Chun dihukum pada 1996 karena pengkhianatan atas Gwangju dan penyuapan. Ia dijatuhi hukuman gantung, tetapi eksekusinya diringankan setelah naik banding. Chun kemudian dibebaskan setelah mendapat pengampunan dari presiden. Ia masih menyangkal terlibat langsung dalam penindasan terhadap pemberontakan.

Dewasa ini, Presiden Korsel Moon, yang ketika masih mahasiswa ambil bagian dalam protes antikediktatoran lainnya, secara rutin menyoroti Gwangju. Ia berjanji membuka kembali penyelidikan dan menyerukan agar peristiwa itu dimasukkan ke dalam konstitusi.

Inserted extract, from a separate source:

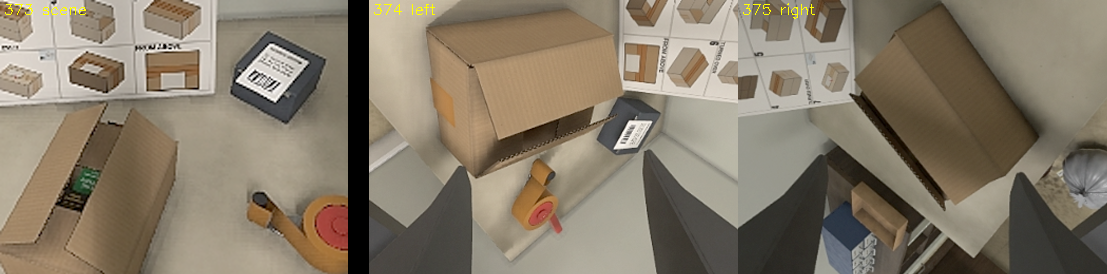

Oposisi Korea Selatan berupaya menggambarkan Moon sebagai simpatisan Pyongyang. Hannes Mosler dari Universitas Duisburg-Essen mengatakan kubu beraliran kanan berusaha menggunakan Gwangju untuk mendiskreditkan kaum liberal dengan mengaitkan mereka dengan "kejahatan absolut" Korea Utara.

"Korea Utara berada di jantung strategi polarisasi di Korea Selatan," kata Mosler kepada AFP.

"Begitu gambaran palsu dibuat soal Pemberontakan Gwangju yang mengaitkannya dengan Korea Utara, ini akan semakin menjadi penyulut polarisasi lebih jauh."

Partai Demokrat Moon membukukan kemenangan dalam pemilihan umum bulan lalu, sebagian besar karena keberhasilan pemerintah dalam menangani epidemi virus corona di negara itu.

Tetapi walaupun Daegu berada di pusat wabah, kota tersebut adalah benteng terakhir sayap kanan dan partai Moon kehilangan semua kursi di sana.

Tahun lalu, jenazah sekitar 40 orang ditemukan di lokasi bekas penjara di Gwangju, tempat 242 kerabat orang hilang memberikan sampel DNA dengan harapan bisa membantu mengidentifikasi jenazah yang belum terungkap.

Di antara mereka adalah Cha Cho-geng, usia 81 tahun, yang putranya tidak pernah kembali setelah berangkat untuk menjual bawang putih di sebuah pasar di kota. Saat itu, putra Cha berusia 19 tahun.

"Suami saya meninggal tiga tahun lalu," katanya. "Keinginan terakhirnya adalah untuk mengubur jenazah putra kami sebelum ia sendiri dimakamkan.

"Saya juga punya keinginan yang sama, tapi saya tidak tahu apakah itu akan jadi kenyataan."